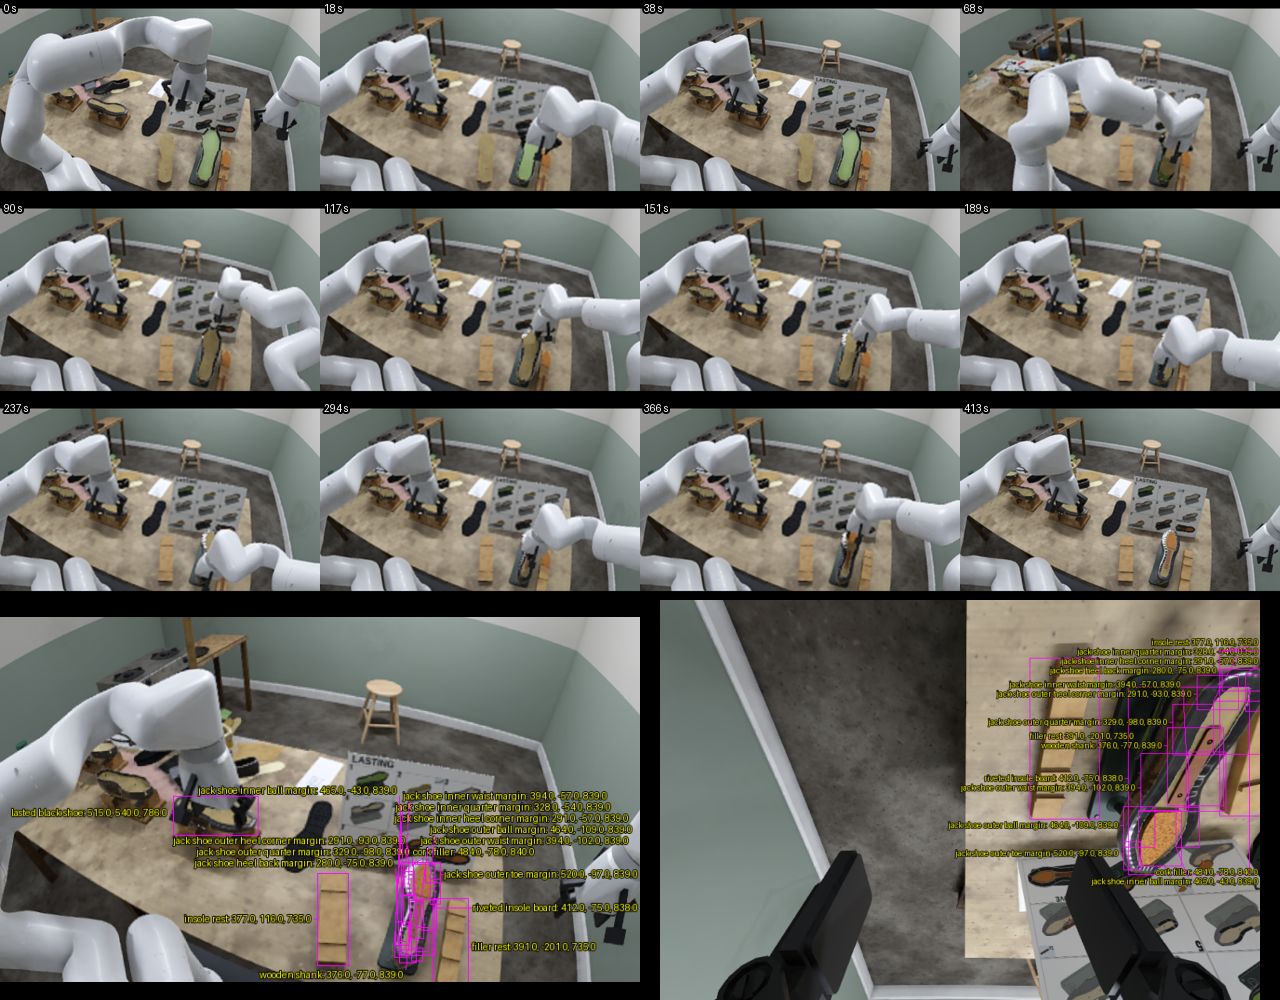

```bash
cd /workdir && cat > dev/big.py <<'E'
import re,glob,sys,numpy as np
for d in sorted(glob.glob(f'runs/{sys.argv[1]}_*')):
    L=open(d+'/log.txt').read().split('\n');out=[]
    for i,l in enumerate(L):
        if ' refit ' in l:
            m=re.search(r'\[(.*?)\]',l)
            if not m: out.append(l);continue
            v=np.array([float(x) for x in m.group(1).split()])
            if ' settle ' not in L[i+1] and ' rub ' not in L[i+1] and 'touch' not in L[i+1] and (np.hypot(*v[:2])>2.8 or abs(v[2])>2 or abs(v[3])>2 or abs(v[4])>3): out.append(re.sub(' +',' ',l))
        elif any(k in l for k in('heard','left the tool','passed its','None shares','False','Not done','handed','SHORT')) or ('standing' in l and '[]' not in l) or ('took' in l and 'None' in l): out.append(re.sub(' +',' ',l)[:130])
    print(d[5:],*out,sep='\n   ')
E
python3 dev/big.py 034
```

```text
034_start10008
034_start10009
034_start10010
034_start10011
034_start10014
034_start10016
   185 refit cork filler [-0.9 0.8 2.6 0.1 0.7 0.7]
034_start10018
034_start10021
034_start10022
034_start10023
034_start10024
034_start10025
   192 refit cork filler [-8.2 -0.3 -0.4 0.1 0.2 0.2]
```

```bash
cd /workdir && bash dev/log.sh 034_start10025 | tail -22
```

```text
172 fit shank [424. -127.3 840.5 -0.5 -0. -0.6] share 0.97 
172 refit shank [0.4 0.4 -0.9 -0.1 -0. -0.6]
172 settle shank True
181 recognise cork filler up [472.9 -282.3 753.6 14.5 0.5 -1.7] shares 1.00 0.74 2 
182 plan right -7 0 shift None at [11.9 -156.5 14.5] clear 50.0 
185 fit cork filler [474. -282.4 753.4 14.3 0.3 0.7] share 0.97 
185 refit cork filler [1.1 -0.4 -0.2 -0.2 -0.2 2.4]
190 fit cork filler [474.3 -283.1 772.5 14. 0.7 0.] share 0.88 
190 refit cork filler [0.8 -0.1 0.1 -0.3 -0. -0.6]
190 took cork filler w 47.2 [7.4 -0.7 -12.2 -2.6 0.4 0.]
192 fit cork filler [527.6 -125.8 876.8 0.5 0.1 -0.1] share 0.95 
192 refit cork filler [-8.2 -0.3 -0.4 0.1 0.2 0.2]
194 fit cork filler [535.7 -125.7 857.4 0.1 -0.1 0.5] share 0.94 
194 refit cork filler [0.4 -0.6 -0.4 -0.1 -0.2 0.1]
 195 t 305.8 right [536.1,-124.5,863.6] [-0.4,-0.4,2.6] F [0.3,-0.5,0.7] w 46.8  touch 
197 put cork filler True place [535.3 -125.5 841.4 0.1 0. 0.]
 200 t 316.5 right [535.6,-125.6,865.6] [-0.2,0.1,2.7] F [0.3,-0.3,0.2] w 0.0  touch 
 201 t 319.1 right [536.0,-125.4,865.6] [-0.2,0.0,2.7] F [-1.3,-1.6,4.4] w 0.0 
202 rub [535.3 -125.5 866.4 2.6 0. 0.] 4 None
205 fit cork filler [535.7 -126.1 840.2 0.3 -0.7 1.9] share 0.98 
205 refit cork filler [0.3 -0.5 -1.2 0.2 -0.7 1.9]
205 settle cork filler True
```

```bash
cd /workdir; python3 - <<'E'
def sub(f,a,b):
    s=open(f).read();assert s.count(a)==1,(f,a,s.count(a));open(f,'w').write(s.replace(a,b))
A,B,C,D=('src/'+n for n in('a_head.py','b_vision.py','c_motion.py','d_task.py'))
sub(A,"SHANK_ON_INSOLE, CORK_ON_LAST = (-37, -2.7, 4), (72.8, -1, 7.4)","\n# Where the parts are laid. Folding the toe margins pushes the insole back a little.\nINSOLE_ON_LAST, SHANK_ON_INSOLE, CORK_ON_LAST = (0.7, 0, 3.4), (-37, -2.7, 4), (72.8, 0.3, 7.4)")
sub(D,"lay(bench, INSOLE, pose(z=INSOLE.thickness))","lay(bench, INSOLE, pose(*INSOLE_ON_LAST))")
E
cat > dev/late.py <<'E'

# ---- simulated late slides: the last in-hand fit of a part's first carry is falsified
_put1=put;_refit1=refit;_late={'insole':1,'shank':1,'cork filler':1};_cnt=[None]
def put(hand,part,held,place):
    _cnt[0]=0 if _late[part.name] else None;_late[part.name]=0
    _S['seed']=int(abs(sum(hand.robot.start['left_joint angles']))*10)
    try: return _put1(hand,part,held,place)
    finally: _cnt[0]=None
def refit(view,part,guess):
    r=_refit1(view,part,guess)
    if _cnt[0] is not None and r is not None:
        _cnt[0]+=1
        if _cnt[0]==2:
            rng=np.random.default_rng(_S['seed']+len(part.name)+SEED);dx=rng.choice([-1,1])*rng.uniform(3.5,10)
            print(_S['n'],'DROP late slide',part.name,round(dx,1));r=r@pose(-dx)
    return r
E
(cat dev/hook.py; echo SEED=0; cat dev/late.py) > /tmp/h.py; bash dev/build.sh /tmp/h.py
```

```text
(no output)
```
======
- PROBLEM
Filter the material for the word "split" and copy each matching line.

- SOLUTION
    L=open(d+'/log.txt').read().split('\n');out=[]
            v=np.array([float(x) for x in m.group(1).split()])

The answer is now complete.